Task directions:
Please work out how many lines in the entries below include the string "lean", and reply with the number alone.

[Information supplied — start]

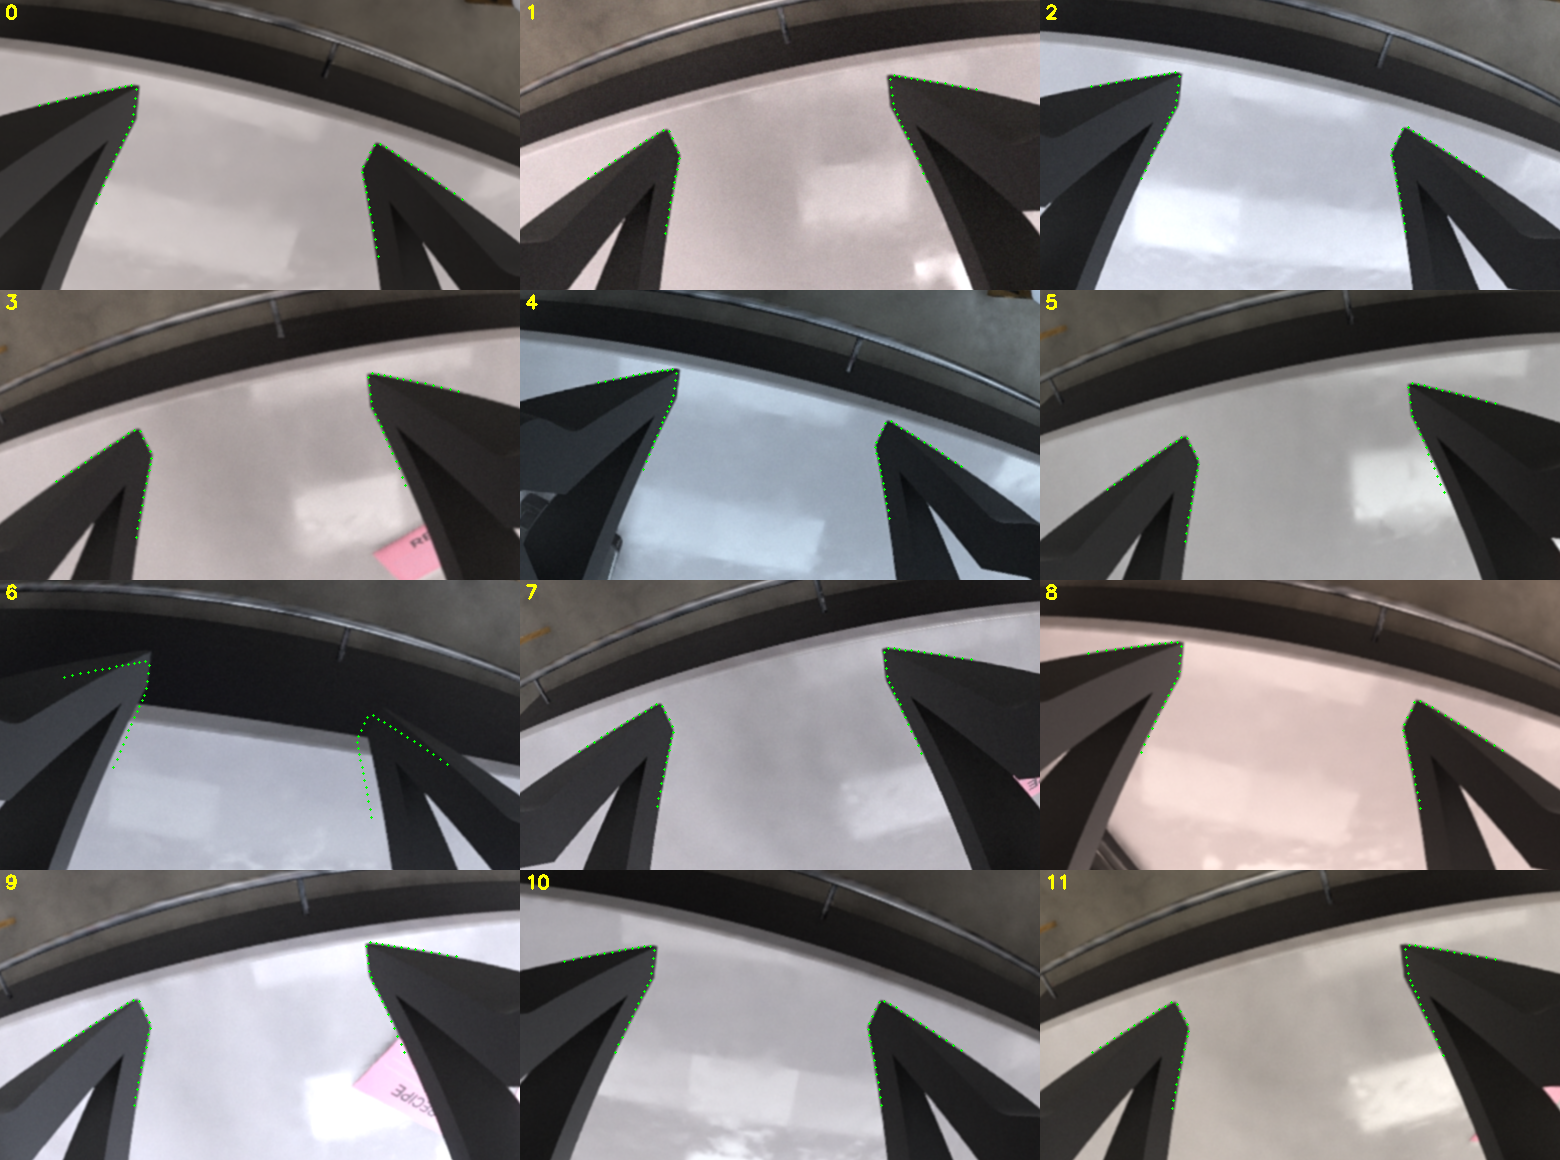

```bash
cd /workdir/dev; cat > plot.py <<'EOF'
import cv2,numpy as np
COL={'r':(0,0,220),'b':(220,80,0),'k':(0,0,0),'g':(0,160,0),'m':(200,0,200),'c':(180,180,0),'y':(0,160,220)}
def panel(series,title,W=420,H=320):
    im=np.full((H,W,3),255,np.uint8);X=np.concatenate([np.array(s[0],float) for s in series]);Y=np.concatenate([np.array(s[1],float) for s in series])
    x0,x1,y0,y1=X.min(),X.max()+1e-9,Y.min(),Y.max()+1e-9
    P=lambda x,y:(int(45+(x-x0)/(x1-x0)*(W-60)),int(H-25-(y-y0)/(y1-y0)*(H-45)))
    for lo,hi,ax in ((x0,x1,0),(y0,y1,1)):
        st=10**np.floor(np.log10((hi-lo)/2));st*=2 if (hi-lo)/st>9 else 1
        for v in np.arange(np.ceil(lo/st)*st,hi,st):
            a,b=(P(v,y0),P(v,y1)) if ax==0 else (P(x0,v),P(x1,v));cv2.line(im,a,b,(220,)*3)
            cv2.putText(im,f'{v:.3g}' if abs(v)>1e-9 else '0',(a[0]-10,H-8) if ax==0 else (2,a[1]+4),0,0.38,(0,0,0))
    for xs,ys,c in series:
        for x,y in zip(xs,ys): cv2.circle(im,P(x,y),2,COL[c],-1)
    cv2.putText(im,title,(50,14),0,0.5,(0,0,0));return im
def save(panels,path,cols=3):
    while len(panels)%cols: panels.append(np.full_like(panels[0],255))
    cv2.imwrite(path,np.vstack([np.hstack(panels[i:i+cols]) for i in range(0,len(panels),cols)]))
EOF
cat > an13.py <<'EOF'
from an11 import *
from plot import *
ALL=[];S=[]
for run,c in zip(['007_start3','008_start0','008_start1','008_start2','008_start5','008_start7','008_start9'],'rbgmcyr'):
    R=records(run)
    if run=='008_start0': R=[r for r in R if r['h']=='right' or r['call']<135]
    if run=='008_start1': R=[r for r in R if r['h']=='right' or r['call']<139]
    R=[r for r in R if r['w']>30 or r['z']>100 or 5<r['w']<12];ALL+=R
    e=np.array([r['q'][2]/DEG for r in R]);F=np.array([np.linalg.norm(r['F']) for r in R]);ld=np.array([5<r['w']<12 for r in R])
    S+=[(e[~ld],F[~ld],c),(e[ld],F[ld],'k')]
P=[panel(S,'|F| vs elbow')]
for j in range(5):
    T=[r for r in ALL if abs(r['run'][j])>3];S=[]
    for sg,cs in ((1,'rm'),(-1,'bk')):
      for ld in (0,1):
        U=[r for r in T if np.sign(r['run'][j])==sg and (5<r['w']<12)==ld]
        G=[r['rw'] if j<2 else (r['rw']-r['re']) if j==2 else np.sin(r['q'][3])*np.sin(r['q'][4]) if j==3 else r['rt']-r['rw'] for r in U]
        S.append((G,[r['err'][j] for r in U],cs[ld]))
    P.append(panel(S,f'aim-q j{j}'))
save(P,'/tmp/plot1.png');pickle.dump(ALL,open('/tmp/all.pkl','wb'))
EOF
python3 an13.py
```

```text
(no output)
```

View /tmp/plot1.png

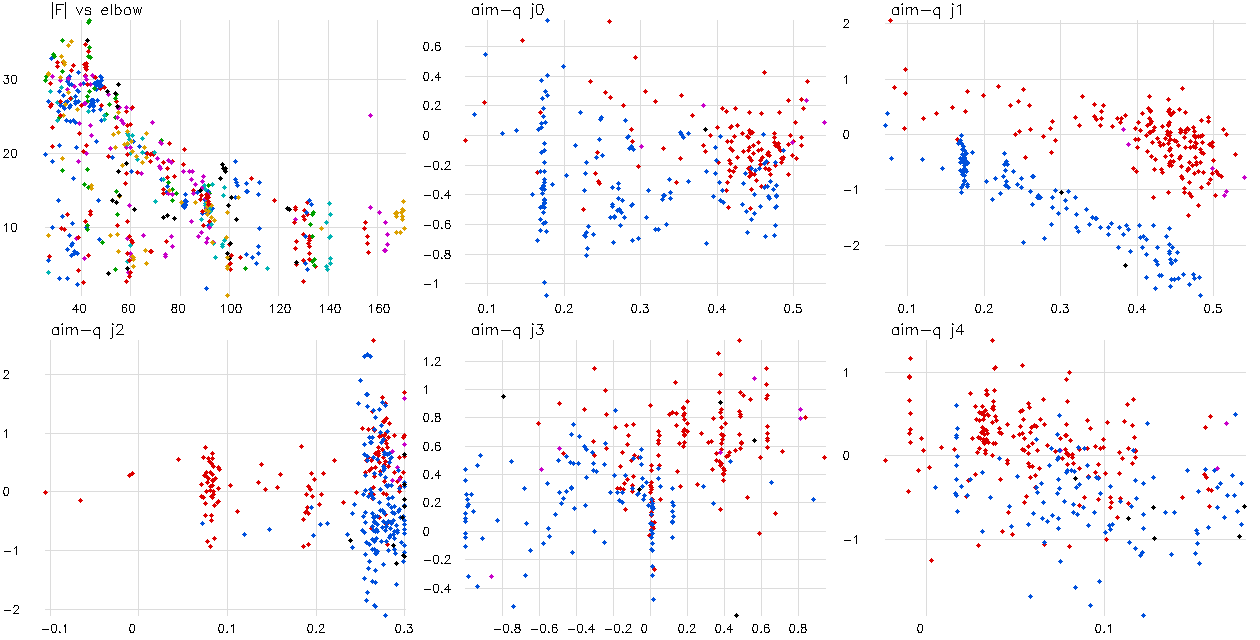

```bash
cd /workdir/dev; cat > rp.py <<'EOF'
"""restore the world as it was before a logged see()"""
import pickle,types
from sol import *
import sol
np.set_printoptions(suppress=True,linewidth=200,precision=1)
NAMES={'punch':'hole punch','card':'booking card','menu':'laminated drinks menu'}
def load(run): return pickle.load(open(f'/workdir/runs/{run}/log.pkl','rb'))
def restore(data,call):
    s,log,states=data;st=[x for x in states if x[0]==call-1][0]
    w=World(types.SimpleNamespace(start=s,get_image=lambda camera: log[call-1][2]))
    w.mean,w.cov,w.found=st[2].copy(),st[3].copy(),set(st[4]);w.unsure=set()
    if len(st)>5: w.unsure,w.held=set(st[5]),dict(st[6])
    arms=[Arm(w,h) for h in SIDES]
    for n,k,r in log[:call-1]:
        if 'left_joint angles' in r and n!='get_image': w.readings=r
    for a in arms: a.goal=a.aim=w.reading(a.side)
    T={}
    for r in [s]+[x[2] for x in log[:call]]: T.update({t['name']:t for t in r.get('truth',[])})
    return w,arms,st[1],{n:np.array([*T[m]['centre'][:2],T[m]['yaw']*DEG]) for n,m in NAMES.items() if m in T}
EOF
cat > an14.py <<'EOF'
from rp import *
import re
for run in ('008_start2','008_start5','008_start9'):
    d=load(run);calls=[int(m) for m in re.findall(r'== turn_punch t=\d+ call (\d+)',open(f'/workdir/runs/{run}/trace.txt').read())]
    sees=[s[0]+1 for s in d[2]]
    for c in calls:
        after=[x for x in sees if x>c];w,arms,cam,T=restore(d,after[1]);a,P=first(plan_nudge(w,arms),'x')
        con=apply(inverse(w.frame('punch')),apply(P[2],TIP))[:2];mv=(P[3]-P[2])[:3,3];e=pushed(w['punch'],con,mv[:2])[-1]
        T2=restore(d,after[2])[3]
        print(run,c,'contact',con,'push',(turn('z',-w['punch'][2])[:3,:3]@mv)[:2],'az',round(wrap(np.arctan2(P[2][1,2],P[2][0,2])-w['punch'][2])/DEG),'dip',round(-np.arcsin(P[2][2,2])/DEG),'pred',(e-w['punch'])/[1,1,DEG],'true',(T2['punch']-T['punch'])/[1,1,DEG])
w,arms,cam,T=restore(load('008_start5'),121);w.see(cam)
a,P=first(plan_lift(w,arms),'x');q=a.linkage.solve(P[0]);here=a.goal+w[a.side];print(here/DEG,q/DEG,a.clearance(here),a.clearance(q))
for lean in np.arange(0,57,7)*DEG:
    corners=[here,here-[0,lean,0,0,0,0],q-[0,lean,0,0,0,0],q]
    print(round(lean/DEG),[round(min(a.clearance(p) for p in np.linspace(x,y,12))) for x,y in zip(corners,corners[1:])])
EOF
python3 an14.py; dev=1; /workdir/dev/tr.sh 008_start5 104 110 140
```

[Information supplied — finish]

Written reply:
3